Julian Ost will present his General Exam "Inverse Neural Rendering for 3D Perception" on Monday, October 9, 2023 at 1:00 PM in CS 301 and via zoom.

 

Zoom link: https://princeton.zoom.us/j/94486582110

 

Committee Members: Felix Heide (advisor), Szymon Rusinkiewicz, Jia Deng

 

Abstract:

The most successful methods for image understanding tasks rely on feed-forward neural networks. But despite their empirical accuracy and efficiency, prediction using deep neural networks is not without fundamental disadvantages. Large parts of the networks are often difficult to analyze in failure or borderline cases.
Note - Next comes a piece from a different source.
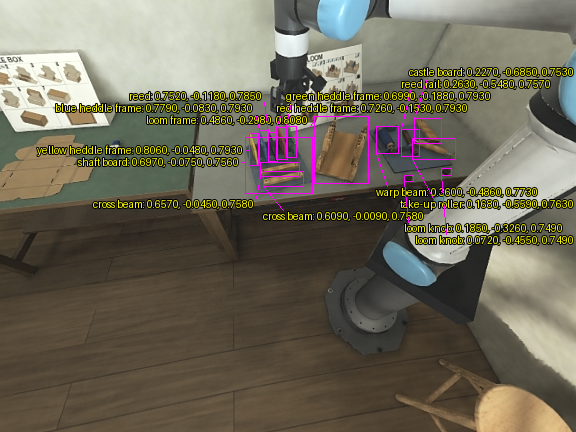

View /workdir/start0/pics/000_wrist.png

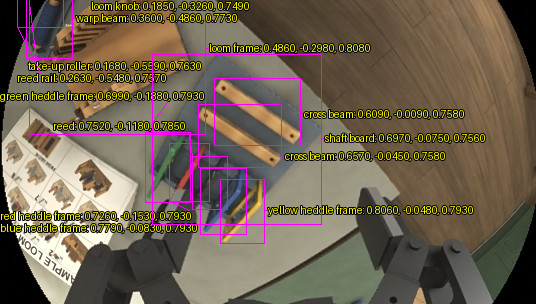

This is true in particular when attempting to perceive 3D information from 2D images. Formulating perceptive tasks as a probabilistic generation of world representations has been explored for years under the paradigm of analysis by synthesis, where models of the world help interpret observations. In this exam I present 3D perception tasks recast as an Inverse Neural Rendering problem, reconstructing complex 3D environments to reason about the underlying world captured by images and videos. Since this is particularly important for safety-critical robotics applications like autonomous driving, this will be the focus of the presented work with applications on object detection and 3D multi-object tracking.

 

Recent progress in Neural Rendering and generative models enable the synthesis of plausible representations from input images. But synthesizing dynamic, large-scale outdoor scenes for autonomous driving comes with its own set of challenges that a lot of approaches did not handle. Neural Scene Graphs and Point Light Fields present two solutions to those aspects. Through the integration of generative priors this can be transferred from reconstruction of a single scene to similar scenes, exemplified with work that uses diffusion probabilistic models to generate intermediate layout representation suited to detect objects in a scene and generative object models to efficiently reconstruct objects in a scene and allow more interpretable object tracking utilizing the underlying shape and texture.

 

Reading List:

https://docs.google.com/document/d/1e4qtySO8em4Wtjc_VwMfCcsRLqFgJqAAAhl2PLVrE8M/edit?usp=sharing

 

Everyone is invited to attend the talk, and those faculty wishing to remain for the oral exam following are welcome to do so.